Today’s reporting (and here, here, and many other places) that Community Health Systems hospital network was hacked for personal information is alarming.  Although no credit card–and NO CARE INFORMATION–was taken, social security, birthdays, and addresses all were.  That is, everything necessary to open bank accounts, sign up for credit cards, and nearly anything else that counts as identity theft.

As potentially bad for the patients as this is, it’s equally bad for Community Health Systems.  Apparently their stock took only a brief hit (CYH), although it wouldn’t be shocking if it moves lower again assuming the news becomes more widespread and if they are sued.  This scenario is possible because although–and I would like to emphasize this yet again–NO CARE INFORMATION WAS TAKEN (medical histories, treatments, etc.) the information was still covered under HIPAA.  (They do have insurance to cover cyber liability, but even so…)

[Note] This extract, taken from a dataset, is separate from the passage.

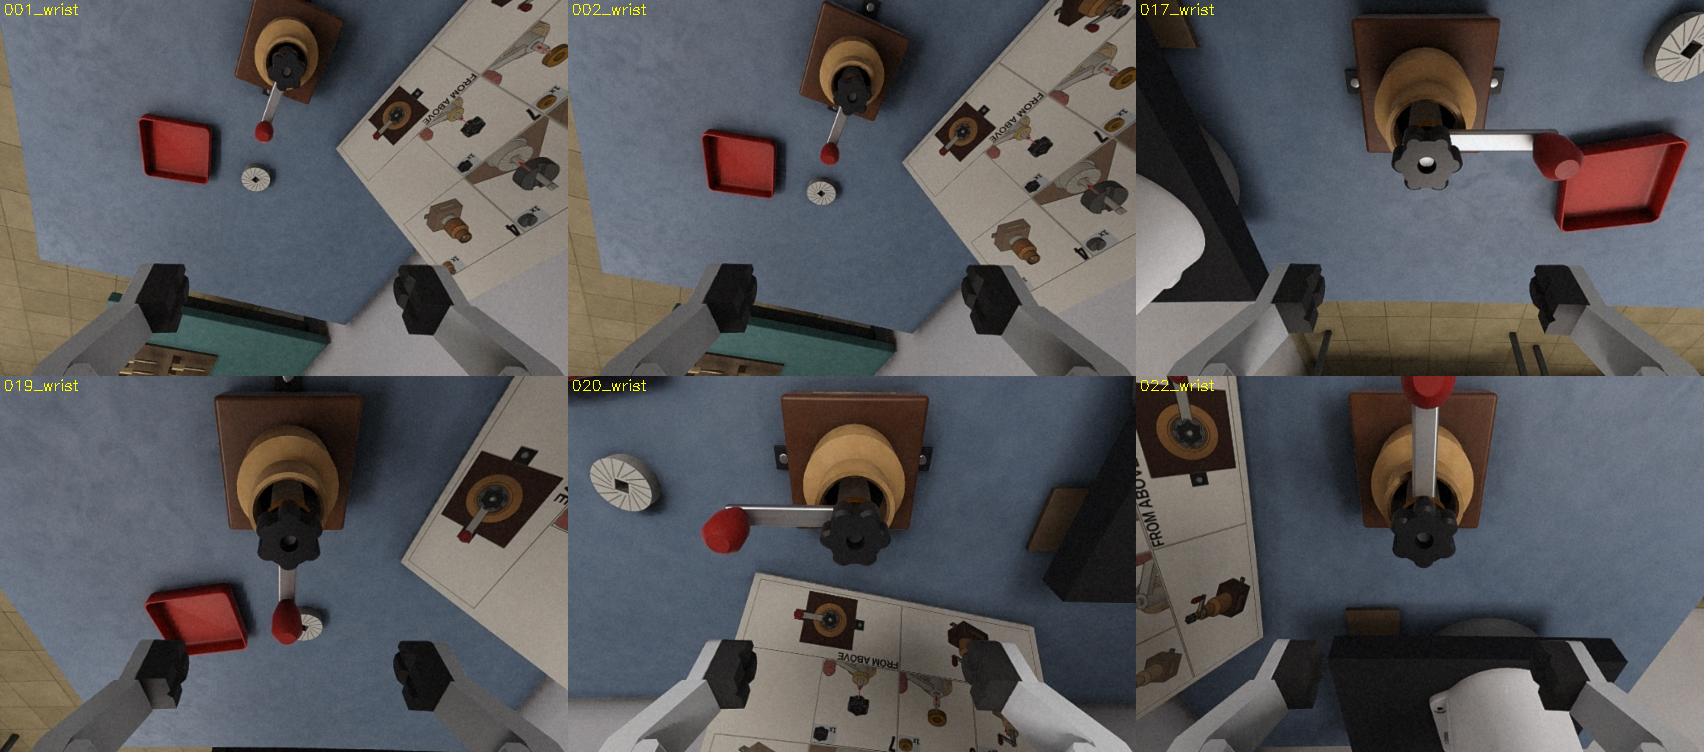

I do not know how the data was kept or encrypted.  It’s interesting…and somewhat heartening…to know that the care information was not accessed by the hackers.  However, I believe it helps us remember that no system is completely safe, and that the highest available level of security should always be used.  Currently, regarding encryption, that would be AES 256-bit encryption.  It also means use of secure one-time-use keys for communication software endpoints and conscientious use of regularly changed passwords by users.  It means keeping devices used within networks either on VPNs (vitual private networks) or, again, using 256-bit encrypted, password-secured communication over non-VPN networks (and why not do it on the VPNs anyway?).

So, now the question is: Does this security breach have any implications for telemedicine and mHealth?  My guess is that mHealth is probably at the greater risk.  I think there’s less of a general use for cybercriminals for care data than simply personal data, and that certain types of personal data, such as location data combined with the pedometer on (could indicate you’re out jogging 10 miles from your house…might be a good time to break in), make mHealth a little more nerve-wracking.  Just a guess.  There may be very creative ways to make use of mass medical histories and treatment information that just hasn’t been discovered yet.  Thoughts?